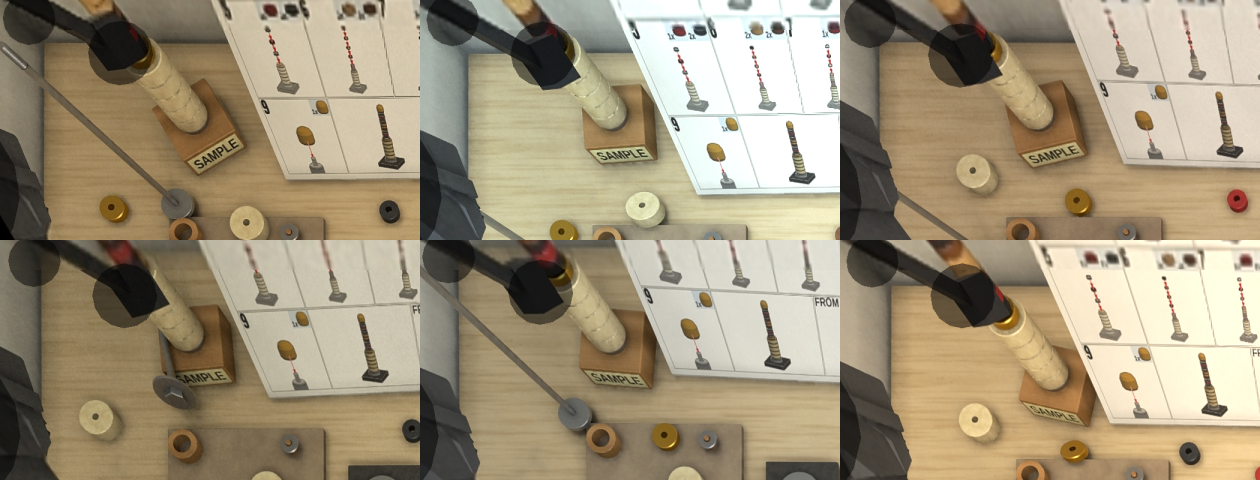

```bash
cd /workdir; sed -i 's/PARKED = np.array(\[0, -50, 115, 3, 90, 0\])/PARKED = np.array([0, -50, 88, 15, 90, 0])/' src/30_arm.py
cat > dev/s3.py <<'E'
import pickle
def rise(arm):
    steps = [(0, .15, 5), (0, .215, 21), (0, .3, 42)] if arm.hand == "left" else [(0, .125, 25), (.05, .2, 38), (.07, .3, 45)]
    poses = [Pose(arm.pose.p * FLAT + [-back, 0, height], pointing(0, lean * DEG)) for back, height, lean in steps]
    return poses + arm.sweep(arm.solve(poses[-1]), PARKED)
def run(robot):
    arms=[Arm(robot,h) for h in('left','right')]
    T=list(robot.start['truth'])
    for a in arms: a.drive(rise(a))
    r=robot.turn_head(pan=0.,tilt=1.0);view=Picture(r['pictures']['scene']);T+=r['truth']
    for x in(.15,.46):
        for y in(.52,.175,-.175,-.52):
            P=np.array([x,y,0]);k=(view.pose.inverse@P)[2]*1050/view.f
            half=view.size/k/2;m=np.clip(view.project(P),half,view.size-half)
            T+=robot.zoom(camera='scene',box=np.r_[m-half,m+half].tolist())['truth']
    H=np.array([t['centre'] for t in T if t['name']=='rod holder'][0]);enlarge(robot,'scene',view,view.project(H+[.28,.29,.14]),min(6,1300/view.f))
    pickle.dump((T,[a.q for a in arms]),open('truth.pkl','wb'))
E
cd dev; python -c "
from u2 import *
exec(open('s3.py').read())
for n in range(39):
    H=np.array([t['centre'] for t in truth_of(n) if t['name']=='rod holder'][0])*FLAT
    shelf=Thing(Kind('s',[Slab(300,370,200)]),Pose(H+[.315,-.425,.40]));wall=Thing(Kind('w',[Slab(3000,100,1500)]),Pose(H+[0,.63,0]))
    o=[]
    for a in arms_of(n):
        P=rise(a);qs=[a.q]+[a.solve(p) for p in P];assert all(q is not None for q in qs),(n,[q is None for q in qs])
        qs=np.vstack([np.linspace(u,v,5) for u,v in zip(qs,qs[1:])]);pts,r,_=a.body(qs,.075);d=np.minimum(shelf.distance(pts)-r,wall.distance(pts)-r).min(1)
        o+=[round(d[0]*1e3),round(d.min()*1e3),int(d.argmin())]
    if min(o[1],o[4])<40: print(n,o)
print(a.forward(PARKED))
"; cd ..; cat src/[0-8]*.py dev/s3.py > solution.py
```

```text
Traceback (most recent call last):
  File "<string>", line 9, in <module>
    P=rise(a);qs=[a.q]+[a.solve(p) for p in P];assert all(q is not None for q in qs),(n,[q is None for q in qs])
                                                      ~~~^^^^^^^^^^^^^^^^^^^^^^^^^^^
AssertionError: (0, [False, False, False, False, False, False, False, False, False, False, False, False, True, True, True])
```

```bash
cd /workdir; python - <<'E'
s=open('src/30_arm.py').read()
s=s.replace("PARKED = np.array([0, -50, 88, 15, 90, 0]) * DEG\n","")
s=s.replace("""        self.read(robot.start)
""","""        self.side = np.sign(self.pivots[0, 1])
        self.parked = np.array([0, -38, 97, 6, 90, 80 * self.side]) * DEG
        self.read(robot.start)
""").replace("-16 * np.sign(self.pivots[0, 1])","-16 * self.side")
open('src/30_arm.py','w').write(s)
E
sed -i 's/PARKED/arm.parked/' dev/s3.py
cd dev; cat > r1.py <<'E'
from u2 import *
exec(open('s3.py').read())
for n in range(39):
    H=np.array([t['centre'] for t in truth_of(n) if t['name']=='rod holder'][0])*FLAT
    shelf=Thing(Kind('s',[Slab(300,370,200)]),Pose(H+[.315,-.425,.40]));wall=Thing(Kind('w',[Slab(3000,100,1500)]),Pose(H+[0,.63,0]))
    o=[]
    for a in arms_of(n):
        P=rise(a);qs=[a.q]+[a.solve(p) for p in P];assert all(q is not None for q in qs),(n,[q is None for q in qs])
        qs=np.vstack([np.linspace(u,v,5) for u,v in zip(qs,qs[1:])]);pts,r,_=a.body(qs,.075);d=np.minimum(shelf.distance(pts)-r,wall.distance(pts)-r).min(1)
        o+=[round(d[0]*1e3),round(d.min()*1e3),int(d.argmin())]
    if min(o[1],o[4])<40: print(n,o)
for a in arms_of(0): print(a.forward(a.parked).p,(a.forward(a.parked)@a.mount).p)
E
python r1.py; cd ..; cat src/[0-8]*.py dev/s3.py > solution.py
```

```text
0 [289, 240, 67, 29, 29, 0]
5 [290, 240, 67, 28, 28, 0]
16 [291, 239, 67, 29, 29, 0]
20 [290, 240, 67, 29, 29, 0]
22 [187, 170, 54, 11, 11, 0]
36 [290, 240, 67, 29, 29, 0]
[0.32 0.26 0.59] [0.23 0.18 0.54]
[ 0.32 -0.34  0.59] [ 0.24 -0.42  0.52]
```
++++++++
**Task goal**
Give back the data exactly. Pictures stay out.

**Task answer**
```bash
cd /workdir; sed -i 's/PARKED = np.array(\[0, -50, 115, 3, 90, 0\])/PARKED = np.array([0, -50, 88, 15, 90, 0])/' src/30_arm.py
cat > dev/s3.py <<'E'
import pickle
def rise(arm):
    steps = [(0, .15, 5), (0, .215, 21), (0, .3, 42)] if arm.hand == "left" else [(0, .125, 25), (.05, .2, 38), (.07, .3, 45)]
    poses = [Pose(arm.pose.p * FLAT + [-back, 0, height], pointing(0, lean * DEG)) for back, height, lean in steps]
    return poses + arm.sweep(arm.solve(poses[-1]), PARKED)
def run(robot):
    arms=[Arm(robot,h) for h in('left','right')]
    T=list(robot.start['truth'])
    for a in arms: a.drive(rise(a))
    r=robot.turn_head(pan=0.,tilt=1.0);view=Picture(r['pictures']['scene']);T+=r['truth']
    for x in(.15,.46):
        for y in(.52,.175,-.175,-.52):
            P=np.array([x,y,0]);k=(view.pose.inverse@P)[2]*1050/view.f
            half=view.size/k/2;m=np.clip(view.project(P),half,view.size-half)
            T+=robot.zoom(camera='scene',box=np.r_[m-half,m+half].tolist())['truth']
    H=np.array([t['centre'] for t in T if t['name']=='rod holder'][0]);enlarge(robot,'scene',view,view.project(H+[.28,.29,.14]),min(6,1300/view.f))
    pickle.dump((T,[a.q for a in arms]),open('truth.pkl','wb'))
E
cd dev; python -c "
from u2 import *
exec(open('s3.py').read())
for n in range(39):
    H=np.array([t['centre'] for t in truth_of(n) if t['name']=='rod holder'][0])*FLAT
    shelf=Thing(Kind('s',[Slab(300,370,200)]),Pose(H+[.315,-.425,.40]));wall=Thing(Kind('w',[Slab(3000,100,1500)]),Pose(H+[0,.63,0]))
    o=[]
    for a in arms_of(n):
        P=rise(a);qs=[a.q]+[a.solve(p) for p in P];assert all(q is not None for q in qs),(n,[q is None for q in qs])
        qs=np.vstack([np.linspace(u,v,5) for u,v in zip(qs,qs[1:])]);pts,r,_=a.body(qs,.075);d=np.minimum(shelf.distance(pts)-r,wall.distance(pts)-r).min(1)
        o+=[round(d[0]*1e3),round(d.min()*1e3),int(d.argmin())]
    if min(o[1],o[4])<40: print(n,o)
print(a.forward(PARKED))
"; cd ..; cat src/[0-8]*.py dev/s3.py > solution.py
```

```text
Traceback (most recent call last):
  File "<string>", line 9, in <module>
    P=rise(a);qs=[a.q]+[a.solve(p) for p in P];assert all(q is not None for q in qs),(n,[q is None for q in qs])
                                                      ~~~^^^^^^^^^^^^^^^^^^^^^^^^^^^
AssertionError: (0, [False, False, False, False, False, False, False, False, False, False, False, False, True, True, True])
```

```bash
cd /workdir; python - <<'E'
s=open('src/30_arm.py').read()
s=s.replace("PARKED = np.array([0, -50, 88, 15, 90, 0]) * DEG\n","")
s=s.replace("""        self.read(robot.start)
""","""        self.side = np.sign(self.pivots[0, 1])
        self.parked = np.array([0, -38, 97, 6, 90, 80 * self.side]) * DEG
        self.read(robot.start)
""").replace("-16 * np.sign(self.pivots[0, 1])","-16 * self.side")
open('src/30_arm.py','w').write(s)
E
sed -i 's/PARKED/arm.parked/' dev/s3.py
cd dev; cat > r1.py <<'E'
from u2 import *
exec(open('s3.py').read())
for n in range(39):
    H=np.array([t['centre'] for t in truth_of(n) if t['name']=='rod holder'][0])*FLAT
    shelf=Thing(Kind('s',[Slab(300,370,200)]),Pose(H+[.315,-.425,.40]));wall=Thing(Kind('w',[Slab(3000,100,1500)]),Pose(H+[0,.63,0]))
    o=[]
    for a in arms_of(n):
        P=rise(a);qs=[a.q]+[a.solve(p) for p in P];assert all(q is not None for q in qs),(n,[q is None for q in qs])
        qs=np.vstack([np.linspace(u,v,5) for u,v in zip(qs,qs[1:])]);pts,r,_=a.body(qs,.075);d=np.minimum(shelf.distance(pts)-r,wall.distance(pts)-r).min(1)
        o+=[round(d[0]*1e3),round(d.min()*1e3),int(d.argmin())]
    if min(o[1],o[4])<40: print(n,o)
for a in arms_of(0): print(a.forward(a.parked).p,(a.forward(a.parked)@a.mount).p)
E
python r1.py; cd ..; cat src/[0-8]*.py dev/s3.py > solution.py
```

```text
0 [289, 240, 67, 29, 29, 0]
5 [290, 240, 67, 28, 28, 0]
16 [291, 239, 67, 29, 29, 0]
20 [290, 240, 67, 29, 29, 0]
22 [187, 170, 54, 11, 11, 0]
36 [290, 240, 67, 29, 29, 0]
[0.32 0.26 0.59] [0.23 0.18 0.54]
[ 0.32 -0.34  0.59] [ 0.24 -0.42  0.52]
```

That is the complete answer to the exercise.